Joseph spent the night at a water hole where several camels and a small company of travelers were camped. Since there were two women among them, he contented himself with a gesture of greeting and avoided falling into talk. After he had eaten a few dates at sunset, prayed, and lain down to rest, he overheard the conversation between two men, one old and one somewhat younger, for they were lying close by him. It was only a fragment of their talk that he could hear; the rest was lost in whispers. But even this small passage stirred his interest. It gave him matter for thought through half the night.
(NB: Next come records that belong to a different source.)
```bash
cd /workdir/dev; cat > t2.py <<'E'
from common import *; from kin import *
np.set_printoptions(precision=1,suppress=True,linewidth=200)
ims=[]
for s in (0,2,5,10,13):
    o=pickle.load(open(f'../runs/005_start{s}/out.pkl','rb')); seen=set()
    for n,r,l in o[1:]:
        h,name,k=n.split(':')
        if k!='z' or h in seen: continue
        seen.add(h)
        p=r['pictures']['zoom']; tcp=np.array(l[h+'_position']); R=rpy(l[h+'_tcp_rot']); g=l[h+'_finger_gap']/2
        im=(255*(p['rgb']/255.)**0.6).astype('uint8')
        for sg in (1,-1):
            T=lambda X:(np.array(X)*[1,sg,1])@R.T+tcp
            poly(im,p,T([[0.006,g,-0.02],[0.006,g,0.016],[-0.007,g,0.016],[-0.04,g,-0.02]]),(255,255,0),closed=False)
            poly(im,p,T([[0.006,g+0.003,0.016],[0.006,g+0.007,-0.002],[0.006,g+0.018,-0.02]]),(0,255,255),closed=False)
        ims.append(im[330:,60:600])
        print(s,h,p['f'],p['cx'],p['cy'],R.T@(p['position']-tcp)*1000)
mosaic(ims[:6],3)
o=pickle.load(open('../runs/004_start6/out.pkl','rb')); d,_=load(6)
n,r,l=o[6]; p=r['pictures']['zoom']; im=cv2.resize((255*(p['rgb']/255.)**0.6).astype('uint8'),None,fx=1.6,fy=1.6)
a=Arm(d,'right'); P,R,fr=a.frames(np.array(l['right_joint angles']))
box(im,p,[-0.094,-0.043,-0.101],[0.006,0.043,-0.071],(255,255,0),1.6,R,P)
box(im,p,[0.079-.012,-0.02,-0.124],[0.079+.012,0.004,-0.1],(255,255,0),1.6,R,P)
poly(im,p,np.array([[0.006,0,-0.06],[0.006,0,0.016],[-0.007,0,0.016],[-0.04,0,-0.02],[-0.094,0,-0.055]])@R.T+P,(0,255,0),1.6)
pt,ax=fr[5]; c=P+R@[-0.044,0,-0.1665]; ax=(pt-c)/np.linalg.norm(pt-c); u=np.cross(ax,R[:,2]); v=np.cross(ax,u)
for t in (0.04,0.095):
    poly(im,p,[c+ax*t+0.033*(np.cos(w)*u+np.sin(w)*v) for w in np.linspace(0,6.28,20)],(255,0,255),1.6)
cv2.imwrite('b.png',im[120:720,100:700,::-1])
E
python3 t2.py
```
“All right,” he heard the old man’s voice saying. “It’s fine that you want to go to a pious man and make your confession. These people understand many things, let me tell you. They know a thing or two, and some of them are skilled in magic. When they just call out a word to a springing lion, the beast crouches, tucks his tail between his legs, and slinks away. They can tame lions, I tell you. One of them was so holy that his tame lions actually dug him his grave when he died, neatly scraped the earth into a mound over him, and for a long time two of them kept watch over the grave day and night. And it isn’t only lions they can tame, these people. One of them gave a Roman centurion a piece of his mind. That was a cruel bastard, that soldier, and the worst whoreson in all Ascalon. But the hermit so kneaded his wicked heart that the man stole away frightened as a mouse and looked for a hole to hide in. Afterward he was almost unrecognizable, he’d become so quiet and meek. On the other hand, the man died soon afterward — that’s something to think about.”

“The holy man?”

“Oh no, the centurion. His name was Varro. After the holy man gave him such a jolt, he went to pieces fast — had the fever twice and was a dead man three months later. Oh well, no great loss. But still, I’ve often thought the hermit didn’t just drive the devil out of him. He probably said a little spell that put the man six feet under.”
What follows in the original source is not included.